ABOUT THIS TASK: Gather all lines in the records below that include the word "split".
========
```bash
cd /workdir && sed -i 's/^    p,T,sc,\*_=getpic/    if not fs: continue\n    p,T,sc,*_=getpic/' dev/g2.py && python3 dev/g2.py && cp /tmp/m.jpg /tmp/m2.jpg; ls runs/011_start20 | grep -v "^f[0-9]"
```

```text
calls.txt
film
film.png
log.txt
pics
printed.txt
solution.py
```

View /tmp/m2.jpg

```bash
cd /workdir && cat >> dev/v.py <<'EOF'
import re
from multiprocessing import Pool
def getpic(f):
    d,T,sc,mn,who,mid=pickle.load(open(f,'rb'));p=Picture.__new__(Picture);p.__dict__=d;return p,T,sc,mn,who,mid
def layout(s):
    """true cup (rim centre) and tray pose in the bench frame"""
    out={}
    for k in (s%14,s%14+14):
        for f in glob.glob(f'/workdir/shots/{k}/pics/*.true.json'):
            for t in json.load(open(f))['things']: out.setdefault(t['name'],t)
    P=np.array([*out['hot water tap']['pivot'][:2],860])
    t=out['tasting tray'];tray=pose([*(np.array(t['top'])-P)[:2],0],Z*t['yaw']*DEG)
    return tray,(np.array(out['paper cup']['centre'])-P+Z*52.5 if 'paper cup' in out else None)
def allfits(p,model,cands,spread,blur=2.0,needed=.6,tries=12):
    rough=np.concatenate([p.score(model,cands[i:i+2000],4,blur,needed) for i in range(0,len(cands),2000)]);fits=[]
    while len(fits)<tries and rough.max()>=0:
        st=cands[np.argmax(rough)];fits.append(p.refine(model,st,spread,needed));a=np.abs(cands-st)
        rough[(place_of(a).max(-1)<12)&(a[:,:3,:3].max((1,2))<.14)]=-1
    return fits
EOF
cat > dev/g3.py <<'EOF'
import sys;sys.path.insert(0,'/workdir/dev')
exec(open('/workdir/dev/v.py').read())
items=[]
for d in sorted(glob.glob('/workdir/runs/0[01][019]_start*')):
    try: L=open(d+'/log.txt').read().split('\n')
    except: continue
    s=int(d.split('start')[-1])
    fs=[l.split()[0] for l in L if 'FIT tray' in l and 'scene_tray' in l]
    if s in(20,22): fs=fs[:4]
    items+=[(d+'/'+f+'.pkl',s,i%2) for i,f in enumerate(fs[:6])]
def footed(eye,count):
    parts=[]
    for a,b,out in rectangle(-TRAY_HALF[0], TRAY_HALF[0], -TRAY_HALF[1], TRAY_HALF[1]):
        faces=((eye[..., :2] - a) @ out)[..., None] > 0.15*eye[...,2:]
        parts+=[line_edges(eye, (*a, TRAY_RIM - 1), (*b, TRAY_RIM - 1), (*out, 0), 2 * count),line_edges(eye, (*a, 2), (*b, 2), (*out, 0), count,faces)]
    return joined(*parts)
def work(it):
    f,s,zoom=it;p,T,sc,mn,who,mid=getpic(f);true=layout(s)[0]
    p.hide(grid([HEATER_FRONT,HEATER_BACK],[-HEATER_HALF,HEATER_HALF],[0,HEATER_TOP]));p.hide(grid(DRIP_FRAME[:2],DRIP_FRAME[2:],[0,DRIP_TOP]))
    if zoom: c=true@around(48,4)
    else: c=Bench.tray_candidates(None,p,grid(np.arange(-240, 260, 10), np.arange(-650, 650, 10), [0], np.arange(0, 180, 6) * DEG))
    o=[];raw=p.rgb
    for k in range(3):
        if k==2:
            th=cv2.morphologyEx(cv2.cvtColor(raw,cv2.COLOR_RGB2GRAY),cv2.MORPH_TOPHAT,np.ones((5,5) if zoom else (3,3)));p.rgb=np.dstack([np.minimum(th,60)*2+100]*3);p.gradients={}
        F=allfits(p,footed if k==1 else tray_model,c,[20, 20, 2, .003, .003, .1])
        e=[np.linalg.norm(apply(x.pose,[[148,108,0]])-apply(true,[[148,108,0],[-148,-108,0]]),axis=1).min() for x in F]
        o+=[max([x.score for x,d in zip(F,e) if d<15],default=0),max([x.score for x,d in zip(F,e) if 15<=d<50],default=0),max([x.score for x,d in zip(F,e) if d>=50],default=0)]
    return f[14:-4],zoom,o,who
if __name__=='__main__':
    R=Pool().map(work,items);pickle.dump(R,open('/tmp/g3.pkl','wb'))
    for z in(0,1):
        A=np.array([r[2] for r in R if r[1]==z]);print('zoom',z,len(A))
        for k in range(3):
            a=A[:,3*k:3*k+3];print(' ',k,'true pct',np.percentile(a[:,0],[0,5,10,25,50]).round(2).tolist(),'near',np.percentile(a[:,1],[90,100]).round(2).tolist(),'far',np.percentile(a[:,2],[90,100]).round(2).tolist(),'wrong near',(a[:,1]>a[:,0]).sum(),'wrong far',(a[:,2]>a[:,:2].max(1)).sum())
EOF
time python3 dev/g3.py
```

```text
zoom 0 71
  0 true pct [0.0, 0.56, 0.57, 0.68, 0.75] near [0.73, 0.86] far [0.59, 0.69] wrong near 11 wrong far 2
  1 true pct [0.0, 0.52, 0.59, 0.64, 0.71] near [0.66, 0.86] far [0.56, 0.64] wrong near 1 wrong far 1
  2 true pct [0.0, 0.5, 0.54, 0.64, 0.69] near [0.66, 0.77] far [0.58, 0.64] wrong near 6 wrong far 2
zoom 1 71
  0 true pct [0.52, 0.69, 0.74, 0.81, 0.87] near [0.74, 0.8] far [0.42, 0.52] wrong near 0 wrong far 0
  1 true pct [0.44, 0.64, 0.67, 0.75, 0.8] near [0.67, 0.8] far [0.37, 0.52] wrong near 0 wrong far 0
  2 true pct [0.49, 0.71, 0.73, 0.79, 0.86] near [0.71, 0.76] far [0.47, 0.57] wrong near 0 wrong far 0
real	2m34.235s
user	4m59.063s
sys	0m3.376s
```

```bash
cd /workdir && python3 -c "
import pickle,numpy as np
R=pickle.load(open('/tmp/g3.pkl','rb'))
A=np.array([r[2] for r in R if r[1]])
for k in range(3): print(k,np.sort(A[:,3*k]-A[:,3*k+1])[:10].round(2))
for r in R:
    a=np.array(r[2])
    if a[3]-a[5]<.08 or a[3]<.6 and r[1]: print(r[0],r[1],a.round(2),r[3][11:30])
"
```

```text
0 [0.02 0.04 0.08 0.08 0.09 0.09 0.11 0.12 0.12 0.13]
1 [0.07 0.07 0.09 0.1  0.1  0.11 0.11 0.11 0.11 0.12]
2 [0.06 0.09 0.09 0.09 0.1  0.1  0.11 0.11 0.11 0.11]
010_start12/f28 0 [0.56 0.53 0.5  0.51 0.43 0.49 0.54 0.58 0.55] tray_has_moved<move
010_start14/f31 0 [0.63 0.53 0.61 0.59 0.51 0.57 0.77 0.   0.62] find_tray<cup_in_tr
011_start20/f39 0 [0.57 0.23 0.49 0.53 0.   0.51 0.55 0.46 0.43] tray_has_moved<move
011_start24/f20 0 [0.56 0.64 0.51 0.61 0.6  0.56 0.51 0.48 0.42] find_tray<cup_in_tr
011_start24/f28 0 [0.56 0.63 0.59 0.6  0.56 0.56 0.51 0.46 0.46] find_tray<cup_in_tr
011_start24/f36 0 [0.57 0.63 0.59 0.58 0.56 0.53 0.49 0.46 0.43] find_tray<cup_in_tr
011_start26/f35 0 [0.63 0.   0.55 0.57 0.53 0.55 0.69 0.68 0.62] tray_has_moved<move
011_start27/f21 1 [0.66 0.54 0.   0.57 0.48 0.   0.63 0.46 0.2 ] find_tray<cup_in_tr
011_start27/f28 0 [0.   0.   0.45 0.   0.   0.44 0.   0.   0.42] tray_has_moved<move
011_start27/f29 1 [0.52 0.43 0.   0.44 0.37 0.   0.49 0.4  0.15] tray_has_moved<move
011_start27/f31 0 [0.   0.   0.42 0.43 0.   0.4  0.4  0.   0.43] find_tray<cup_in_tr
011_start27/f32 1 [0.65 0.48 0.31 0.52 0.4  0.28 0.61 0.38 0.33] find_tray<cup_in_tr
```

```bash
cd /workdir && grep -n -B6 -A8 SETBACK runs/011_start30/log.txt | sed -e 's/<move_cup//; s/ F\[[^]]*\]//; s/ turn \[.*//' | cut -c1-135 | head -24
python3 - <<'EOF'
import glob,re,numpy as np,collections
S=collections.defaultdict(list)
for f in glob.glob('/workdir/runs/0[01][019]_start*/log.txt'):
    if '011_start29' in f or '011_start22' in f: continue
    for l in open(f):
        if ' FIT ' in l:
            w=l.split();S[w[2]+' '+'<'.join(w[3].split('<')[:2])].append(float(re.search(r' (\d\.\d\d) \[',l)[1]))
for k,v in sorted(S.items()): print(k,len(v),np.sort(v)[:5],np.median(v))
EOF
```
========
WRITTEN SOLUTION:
    try: L=open(d+'/log.txt').read().split('\n')
    s=int(d.split('start')[-1])
    fs=[l.split()[0] for l in L if 'FIT tray' in l and 'scene_tray' in l]
            w=l.split();S[w[2]+' '+'<'.join(w[3].split('<')[:2])].append(float(re.search(r' (\d\.\d\d) \[',l)[1]))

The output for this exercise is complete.